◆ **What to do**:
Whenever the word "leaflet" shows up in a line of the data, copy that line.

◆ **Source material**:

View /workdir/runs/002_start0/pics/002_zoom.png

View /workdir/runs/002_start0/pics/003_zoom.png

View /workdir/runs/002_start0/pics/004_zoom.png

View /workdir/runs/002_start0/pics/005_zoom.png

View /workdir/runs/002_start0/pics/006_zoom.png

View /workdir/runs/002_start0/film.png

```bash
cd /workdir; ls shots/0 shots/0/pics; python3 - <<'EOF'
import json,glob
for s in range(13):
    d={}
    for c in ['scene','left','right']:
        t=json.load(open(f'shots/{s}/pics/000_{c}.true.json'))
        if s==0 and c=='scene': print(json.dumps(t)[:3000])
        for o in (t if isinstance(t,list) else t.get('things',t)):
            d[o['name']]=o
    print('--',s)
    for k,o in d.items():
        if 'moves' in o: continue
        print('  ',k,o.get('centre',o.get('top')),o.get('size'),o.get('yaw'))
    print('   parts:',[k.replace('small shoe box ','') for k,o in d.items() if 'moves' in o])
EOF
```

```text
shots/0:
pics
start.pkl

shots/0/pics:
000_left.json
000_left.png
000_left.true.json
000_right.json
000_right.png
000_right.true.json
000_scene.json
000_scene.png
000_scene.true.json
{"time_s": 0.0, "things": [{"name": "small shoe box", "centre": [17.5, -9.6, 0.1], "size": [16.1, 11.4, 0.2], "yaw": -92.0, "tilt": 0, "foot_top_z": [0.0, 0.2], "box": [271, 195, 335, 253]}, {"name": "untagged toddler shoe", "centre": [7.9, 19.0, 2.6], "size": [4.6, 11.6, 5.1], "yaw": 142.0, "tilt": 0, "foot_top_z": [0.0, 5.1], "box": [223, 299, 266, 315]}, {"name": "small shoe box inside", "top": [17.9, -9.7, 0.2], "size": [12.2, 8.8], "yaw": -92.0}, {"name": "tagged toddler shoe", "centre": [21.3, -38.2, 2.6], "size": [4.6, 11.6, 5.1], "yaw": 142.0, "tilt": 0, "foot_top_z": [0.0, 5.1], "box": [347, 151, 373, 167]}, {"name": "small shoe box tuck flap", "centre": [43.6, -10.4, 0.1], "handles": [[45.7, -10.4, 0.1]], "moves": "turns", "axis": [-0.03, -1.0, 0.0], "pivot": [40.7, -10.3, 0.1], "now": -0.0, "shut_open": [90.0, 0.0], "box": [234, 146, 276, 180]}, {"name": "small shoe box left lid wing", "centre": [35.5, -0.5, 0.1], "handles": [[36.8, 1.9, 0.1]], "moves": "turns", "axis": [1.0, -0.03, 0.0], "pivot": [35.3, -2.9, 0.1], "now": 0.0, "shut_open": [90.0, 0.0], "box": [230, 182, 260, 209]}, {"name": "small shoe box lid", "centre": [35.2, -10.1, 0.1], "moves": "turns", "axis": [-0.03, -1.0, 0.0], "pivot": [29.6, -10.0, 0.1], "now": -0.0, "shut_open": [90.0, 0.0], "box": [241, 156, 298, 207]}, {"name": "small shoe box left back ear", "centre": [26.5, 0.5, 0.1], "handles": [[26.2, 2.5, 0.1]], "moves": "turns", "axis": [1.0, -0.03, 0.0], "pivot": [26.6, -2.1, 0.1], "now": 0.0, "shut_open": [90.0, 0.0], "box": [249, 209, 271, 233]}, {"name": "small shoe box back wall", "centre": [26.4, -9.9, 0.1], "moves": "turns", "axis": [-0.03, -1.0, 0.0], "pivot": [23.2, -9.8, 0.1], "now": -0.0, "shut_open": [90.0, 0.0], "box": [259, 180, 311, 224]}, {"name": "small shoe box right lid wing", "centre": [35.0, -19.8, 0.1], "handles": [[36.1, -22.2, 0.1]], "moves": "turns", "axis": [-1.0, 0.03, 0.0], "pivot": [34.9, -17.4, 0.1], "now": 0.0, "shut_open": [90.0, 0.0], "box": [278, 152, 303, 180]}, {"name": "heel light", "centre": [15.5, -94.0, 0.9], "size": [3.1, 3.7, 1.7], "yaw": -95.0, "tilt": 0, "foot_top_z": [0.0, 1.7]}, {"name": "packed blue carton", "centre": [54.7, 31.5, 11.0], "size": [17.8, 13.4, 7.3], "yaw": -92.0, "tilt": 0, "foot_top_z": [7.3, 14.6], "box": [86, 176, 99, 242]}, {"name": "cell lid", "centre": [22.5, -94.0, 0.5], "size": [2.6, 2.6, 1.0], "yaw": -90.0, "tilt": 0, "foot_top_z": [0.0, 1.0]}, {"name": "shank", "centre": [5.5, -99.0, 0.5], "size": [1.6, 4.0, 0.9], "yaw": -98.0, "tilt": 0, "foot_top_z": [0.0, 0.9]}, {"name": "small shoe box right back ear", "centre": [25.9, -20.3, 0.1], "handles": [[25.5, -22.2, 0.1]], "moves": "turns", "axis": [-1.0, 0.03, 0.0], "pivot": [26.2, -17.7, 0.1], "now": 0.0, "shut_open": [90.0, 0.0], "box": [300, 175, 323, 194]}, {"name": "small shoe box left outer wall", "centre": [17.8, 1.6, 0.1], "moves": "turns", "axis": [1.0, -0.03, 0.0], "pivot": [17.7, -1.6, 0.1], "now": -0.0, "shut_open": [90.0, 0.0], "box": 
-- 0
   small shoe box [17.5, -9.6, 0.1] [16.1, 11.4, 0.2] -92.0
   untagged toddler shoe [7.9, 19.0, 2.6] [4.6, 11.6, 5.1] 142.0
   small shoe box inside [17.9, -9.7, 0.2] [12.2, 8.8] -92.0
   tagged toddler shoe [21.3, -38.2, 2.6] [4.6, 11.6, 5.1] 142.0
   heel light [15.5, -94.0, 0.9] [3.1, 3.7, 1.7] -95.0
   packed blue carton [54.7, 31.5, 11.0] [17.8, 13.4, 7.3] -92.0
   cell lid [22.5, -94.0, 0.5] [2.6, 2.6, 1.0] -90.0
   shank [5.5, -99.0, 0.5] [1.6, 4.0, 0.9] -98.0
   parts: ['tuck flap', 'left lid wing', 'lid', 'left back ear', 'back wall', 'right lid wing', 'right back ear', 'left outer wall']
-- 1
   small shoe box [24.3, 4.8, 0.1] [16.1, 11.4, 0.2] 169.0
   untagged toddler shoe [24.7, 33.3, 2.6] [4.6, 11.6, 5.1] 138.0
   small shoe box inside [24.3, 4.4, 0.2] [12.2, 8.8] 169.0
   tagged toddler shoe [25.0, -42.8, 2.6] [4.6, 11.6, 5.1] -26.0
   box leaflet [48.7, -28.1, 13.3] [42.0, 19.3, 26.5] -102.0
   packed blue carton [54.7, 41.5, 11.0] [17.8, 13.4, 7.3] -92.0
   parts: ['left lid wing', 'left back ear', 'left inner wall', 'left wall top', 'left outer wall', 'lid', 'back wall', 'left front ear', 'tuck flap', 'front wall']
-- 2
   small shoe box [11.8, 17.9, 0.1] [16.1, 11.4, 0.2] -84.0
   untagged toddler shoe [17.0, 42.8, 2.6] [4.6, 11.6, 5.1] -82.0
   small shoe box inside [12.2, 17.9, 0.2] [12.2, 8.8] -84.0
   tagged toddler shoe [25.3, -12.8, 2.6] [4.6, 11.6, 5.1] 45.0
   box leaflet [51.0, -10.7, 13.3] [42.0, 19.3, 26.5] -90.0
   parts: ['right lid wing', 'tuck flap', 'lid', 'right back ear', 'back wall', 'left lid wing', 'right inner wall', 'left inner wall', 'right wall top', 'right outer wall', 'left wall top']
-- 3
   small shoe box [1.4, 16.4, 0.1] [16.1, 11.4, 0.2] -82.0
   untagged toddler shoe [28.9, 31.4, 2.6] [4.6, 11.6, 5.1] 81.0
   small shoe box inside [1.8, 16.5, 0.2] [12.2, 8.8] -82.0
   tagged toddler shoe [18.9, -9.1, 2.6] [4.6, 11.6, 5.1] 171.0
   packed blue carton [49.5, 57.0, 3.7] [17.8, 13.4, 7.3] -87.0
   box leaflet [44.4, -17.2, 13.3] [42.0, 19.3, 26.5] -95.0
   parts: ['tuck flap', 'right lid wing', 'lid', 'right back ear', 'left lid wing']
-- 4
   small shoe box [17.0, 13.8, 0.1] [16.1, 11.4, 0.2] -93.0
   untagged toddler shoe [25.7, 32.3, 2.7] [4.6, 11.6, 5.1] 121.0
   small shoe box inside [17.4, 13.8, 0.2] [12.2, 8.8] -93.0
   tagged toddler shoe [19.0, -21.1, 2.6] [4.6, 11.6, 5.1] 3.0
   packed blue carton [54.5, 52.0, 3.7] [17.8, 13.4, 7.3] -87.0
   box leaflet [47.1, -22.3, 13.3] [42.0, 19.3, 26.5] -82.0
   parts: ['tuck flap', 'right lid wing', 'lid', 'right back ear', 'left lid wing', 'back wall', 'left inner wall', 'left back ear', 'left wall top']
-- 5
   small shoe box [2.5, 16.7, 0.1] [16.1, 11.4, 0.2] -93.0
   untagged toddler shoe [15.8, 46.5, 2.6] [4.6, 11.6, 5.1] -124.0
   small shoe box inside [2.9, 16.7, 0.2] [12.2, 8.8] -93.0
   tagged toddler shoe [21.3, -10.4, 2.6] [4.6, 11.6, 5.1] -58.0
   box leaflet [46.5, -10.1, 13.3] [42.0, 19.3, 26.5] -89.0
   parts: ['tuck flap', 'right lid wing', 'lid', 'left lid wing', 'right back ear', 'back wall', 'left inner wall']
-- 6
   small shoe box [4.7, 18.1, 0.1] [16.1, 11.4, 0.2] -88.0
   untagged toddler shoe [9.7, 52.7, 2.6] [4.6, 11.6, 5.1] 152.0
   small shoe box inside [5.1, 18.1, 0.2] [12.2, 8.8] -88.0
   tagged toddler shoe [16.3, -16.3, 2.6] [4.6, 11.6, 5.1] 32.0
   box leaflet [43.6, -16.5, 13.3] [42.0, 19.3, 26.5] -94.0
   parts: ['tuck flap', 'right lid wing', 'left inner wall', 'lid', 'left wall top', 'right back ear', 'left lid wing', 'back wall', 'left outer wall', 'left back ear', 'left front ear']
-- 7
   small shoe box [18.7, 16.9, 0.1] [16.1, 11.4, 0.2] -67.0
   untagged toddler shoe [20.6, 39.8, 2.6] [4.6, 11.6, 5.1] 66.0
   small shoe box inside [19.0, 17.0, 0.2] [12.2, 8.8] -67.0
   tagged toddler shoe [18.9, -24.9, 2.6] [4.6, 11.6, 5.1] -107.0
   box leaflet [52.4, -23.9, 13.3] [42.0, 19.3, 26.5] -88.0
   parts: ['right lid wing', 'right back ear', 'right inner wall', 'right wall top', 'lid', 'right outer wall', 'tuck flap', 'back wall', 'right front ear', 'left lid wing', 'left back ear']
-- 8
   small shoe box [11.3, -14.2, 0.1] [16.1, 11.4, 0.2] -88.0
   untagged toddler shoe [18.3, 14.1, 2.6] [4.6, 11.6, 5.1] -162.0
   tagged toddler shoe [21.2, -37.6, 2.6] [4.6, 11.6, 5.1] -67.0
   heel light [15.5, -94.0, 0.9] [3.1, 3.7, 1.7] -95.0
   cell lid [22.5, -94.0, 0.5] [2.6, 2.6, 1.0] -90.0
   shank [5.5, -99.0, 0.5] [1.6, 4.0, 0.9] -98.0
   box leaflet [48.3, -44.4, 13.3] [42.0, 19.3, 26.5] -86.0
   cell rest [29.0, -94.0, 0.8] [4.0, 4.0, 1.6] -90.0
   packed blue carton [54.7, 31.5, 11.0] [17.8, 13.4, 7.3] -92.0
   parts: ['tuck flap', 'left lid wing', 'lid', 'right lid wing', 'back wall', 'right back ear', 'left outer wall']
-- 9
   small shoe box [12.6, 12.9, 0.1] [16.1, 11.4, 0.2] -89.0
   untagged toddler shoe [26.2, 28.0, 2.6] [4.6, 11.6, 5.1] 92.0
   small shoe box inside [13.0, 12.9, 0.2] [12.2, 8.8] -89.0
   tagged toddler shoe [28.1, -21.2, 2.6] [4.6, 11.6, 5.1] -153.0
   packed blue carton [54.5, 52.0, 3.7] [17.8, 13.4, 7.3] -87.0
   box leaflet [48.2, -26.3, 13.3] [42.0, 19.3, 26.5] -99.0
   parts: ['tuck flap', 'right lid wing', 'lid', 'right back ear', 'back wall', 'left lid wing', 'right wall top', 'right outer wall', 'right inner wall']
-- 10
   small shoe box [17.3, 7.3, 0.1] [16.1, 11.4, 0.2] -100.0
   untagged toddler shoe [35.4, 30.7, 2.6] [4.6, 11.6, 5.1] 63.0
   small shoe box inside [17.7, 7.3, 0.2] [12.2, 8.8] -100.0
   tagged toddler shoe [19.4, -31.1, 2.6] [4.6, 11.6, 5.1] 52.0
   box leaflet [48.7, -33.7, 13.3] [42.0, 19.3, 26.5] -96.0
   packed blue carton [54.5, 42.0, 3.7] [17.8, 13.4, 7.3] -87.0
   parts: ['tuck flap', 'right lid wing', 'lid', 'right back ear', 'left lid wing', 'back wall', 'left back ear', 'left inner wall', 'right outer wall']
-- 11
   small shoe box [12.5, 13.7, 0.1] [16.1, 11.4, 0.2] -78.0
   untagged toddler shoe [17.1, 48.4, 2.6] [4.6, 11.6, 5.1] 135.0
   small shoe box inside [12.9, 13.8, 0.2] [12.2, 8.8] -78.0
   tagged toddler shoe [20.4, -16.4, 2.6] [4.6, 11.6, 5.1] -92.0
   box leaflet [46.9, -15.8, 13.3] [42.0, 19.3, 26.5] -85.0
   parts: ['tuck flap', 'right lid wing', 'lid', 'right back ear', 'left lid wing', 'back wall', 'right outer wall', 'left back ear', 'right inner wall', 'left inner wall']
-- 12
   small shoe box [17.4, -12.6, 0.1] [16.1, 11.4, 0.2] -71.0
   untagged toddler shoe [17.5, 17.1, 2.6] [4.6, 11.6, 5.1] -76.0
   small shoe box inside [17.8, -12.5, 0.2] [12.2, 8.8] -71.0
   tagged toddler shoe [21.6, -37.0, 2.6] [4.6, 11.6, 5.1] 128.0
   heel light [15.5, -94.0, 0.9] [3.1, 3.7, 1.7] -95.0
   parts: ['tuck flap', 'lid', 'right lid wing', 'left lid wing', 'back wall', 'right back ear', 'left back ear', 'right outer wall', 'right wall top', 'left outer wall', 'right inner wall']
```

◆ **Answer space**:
   box leaflet [48.7, -28.1, 13.3] [42.0, 19.3, 26.5] -102.0
   box leaflet [51.0, -10.7, 13.3] [42.0, 19.3, 26.5] -90.0
   box leaflet [44.4, -17.2, 13.3] [42.0, 19.3, 26.5] -95.0
   box leaflet [47.1, -22.3, 13.3] [42.0, 19.3, 26.5] -82.0
   box leaflet [46.5, -10.1, 13.3] [42.0, 19.3, 26.5] -89.0
   box leaflet [43.6, -16.5, 13.3] [42.0, 19.3, 26.5] -94.0
   box leaflet [52.4, -23.9, 13.3] [42.0, 19.3, 26.5] -88.0
   box leaflet [48.3, -44.4, 13.3] [42.0, 19.3, 26.5] -86.0
   box leaflet [48.2, -26.3, 13.3] [42.0, 19.3, 26.5] -99.0
   box leaflet [48.7, -33.7, 13.3] [42.0, 19.3, 26.5] -96.0
   box leaflet [46.9, -15.8, 13.3] [42.0, 19.3, 26.5] -85.0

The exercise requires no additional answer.